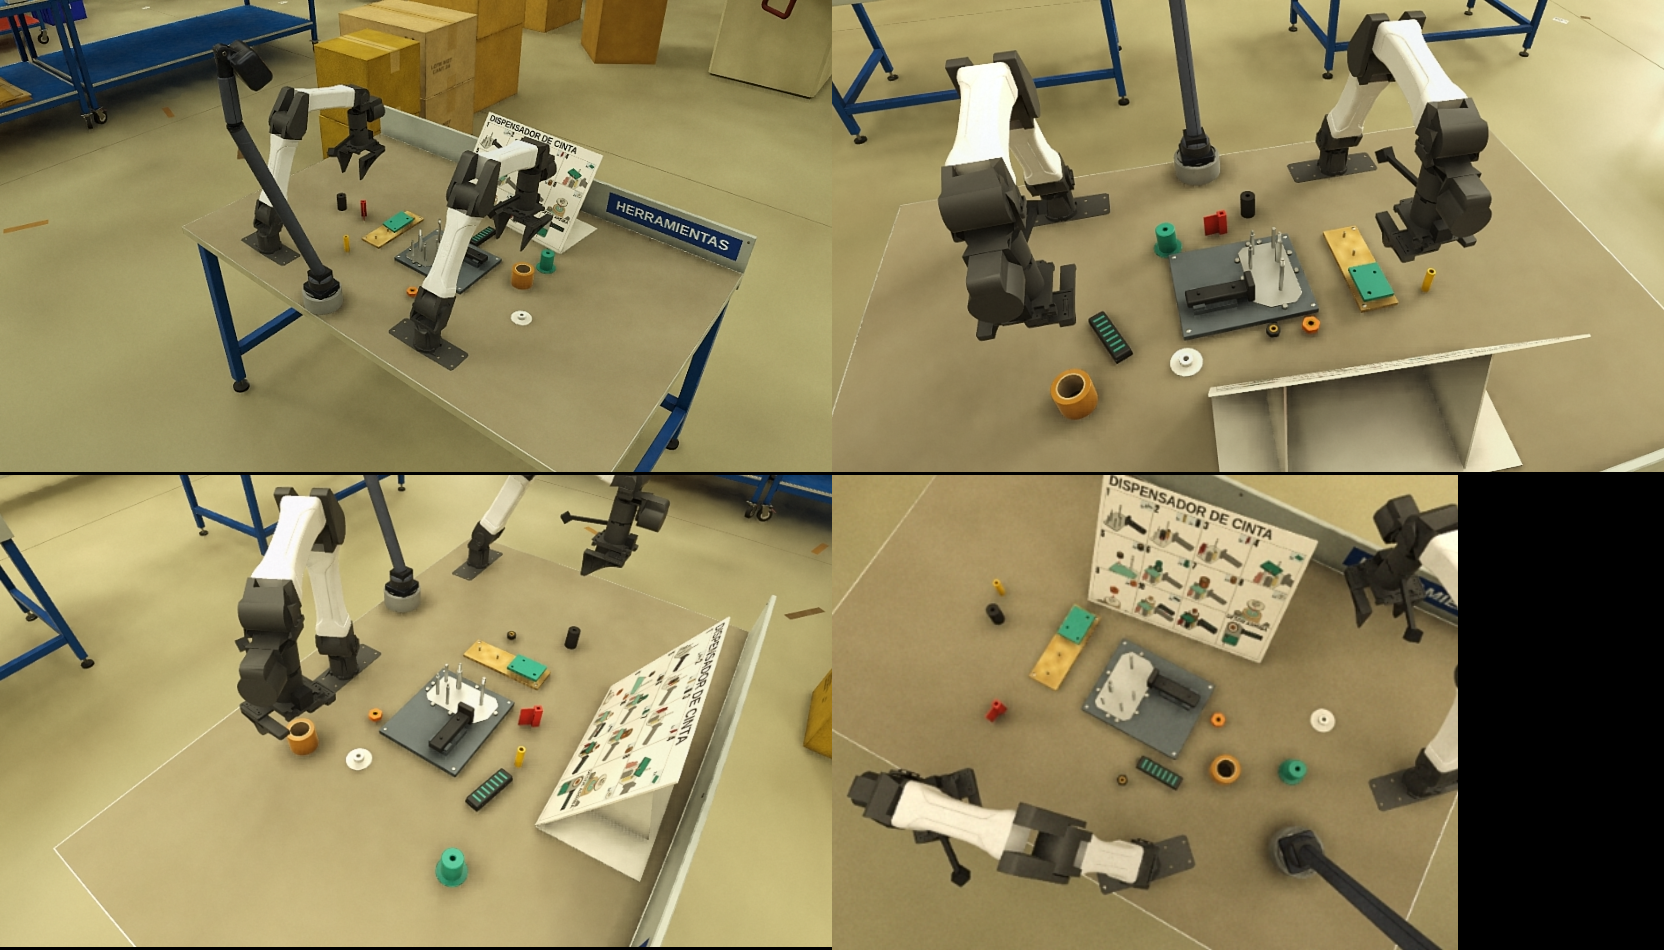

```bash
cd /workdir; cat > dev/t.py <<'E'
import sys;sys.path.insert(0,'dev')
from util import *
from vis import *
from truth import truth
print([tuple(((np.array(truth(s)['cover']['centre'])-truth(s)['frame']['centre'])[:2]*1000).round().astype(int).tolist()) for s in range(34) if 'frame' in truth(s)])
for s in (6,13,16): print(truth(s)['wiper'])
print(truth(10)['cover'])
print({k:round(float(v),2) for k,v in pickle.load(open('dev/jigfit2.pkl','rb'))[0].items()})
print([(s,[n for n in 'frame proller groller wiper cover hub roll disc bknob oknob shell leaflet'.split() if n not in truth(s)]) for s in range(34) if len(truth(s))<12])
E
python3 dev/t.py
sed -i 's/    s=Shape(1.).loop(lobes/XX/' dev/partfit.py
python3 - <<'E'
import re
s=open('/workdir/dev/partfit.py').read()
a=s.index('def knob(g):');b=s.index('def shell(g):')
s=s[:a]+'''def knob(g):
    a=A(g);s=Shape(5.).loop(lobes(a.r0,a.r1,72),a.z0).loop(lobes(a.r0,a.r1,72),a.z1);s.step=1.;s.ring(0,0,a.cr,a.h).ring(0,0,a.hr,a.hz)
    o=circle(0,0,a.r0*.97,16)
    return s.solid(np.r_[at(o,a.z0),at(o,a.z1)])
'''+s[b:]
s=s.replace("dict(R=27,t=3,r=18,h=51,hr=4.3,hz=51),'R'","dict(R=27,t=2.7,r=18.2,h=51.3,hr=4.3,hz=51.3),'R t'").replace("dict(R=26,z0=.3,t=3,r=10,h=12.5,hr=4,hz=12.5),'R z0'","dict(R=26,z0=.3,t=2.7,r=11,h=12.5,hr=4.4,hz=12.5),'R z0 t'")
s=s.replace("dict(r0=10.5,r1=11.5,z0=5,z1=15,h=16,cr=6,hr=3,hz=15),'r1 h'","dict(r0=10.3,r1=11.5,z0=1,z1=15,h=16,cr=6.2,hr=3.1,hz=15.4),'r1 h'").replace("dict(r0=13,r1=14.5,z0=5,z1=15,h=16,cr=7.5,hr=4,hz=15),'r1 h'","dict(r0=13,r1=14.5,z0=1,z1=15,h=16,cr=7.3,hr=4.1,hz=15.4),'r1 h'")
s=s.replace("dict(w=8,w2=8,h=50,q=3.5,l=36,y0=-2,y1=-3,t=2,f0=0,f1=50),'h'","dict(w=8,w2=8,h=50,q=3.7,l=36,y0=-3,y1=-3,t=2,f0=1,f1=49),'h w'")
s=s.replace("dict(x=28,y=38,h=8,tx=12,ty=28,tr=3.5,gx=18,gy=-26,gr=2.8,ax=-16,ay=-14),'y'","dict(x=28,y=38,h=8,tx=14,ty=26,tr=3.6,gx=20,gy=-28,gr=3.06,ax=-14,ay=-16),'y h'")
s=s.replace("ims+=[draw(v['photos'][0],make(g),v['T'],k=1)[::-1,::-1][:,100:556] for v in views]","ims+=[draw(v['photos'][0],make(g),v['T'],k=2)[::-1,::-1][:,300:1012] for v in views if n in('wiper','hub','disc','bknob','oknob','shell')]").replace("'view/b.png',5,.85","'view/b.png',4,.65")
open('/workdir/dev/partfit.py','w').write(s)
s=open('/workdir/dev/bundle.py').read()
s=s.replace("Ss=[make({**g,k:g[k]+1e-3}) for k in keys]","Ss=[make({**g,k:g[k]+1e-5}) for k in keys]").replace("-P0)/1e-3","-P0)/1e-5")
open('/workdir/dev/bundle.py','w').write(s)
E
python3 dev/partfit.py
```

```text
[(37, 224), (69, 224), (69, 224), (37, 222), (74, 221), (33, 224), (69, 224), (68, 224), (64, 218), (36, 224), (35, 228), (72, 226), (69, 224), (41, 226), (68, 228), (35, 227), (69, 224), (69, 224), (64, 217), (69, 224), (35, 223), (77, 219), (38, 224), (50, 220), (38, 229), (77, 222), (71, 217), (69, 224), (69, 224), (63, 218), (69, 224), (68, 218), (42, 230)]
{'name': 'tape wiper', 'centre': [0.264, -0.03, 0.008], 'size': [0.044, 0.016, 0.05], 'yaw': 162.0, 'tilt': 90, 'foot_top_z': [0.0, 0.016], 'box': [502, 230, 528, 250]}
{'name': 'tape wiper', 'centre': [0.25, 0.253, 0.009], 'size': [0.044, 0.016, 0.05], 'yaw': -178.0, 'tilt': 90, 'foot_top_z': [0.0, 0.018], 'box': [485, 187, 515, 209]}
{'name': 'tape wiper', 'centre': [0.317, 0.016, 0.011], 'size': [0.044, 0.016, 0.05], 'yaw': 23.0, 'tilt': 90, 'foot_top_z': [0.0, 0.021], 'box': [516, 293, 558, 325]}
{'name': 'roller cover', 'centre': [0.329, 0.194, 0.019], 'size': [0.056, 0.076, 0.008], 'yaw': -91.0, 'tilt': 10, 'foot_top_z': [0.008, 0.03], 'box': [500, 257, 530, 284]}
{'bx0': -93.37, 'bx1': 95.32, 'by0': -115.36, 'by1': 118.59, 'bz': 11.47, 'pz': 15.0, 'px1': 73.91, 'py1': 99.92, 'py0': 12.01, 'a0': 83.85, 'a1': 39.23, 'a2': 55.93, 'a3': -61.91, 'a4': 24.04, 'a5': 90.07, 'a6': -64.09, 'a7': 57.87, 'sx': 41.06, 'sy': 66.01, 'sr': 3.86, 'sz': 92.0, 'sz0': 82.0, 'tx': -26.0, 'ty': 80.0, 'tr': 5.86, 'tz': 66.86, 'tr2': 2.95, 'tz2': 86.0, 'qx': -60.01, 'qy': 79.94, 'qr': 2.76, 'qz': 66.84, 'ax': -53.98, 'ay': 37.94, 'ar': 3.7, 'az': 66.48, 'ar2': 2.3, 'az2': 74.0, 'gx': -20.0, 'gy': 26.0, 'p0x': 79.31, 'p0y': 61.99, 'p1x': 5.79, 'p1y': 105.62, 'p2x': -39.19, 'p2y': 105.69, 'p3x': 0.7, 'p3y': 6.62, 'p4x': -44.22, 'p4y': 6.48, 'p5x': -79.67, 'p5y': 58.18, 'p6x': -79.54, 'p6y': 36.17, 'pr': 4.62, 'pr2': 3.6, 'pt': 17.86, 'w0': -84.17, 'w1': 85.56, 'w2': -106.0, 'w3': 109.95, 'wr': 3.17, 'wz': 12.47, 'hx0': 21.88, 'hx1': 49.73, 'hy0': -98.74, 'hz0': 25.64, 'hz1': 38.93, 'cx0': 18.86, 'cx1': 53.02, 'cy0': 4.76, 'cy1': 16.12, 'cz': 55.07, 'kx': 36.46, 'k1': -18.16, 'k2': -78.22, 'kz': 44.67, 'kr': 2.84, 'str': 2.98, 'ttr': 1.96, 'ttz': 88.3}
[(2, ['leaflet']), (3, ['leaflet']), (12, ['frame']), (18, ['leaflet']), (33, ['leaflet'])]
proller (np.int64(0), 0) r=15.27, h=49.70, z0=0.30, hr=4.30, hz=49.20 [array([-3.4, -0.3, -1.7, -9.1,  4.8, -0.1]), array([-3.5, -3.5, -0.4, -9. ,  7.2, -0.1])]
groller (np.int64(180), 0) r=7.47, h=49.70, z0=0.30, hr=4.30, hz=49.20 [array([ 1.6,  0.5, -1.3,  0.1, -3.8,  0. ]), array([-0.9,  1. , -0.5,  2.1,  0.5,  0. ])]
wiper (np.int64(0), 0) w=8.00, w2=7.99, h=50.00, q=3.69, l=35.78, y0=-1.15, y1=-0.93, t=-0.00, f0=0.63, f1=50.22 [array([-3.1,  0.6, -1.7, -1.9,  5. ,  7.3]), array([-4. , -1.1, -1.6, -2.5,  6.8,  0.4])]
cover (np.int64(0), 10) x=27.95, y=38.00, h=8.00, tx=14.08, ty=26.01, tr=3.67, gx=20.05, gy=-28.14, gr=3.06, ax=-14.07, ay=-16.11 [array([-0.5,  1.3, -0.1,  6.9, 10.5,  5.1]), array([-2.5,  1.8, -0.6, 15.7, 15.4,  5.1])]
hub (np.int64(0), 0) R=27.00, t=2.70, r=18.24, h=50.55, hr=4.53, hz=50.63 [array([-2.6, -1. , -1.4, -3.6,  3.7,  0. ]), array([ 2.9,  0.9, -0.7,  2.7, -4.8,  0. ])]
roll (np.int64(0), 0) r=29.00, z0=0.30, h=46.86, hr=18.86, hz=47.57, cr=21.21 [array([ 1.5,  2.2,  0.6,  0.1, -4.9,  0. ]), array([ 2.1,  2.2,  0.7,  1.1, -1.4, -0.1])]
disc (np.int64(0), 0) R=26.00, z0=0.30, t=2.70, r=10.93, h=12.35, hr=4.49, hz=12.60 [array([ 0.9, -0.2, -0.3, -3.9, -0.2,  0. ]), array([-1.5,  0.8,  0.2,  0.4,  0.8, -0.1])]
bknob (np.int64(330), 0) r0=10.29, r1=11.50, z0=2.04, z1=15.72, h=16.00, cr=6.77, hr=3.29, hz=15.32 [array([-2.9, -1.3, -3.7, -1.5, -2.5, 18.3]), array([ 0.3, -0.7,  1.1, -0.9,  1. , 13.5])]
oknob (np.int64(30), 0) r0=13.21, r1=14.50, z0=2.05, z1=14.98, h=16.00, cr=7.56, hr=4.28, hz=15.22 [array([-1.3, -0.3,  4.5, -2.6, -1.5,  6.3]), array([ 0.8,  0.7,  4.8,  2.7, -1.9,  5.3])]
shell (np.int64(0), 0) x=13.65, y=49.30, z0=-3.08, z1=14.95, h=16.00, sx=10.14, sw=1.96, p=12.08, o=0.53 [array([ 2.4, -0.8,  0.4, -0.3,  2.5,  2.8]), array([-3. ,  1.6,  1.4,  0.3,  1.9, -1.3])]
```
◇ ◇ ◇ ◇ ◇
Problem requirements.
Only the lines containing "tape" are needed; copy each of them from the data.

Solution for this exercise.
{'name': 'tape wiper', 'centre': [0.264, -0.03, 0.008], 'size': [0.044, 0.016, 0.05], 'yaw': 162.0, 'tilt': 90, 'foot_top_z': [0.0, 0.016], 'box': [502, 230, 528, 250]}
{'name': 'tape wiper', 'centre': [0.25, 0.253, 0.009], 'size': [0.044, 0.016, 0.05], 'yaw': -178.0, 'tilt': 90, 'foot_top_z': [0.0, 0.018], 'box': [485, 187, 515, 209]}
{'name': 'tape wiper', 'centre': [0.317, 0.016, 0.011], 'size': [0.044, 0.016, 0.05], 'yaw': 23.0, 'tilt': 90, 'foot_top_z': [0.0, 0.021], 'box': [516, 293, 558, 325]}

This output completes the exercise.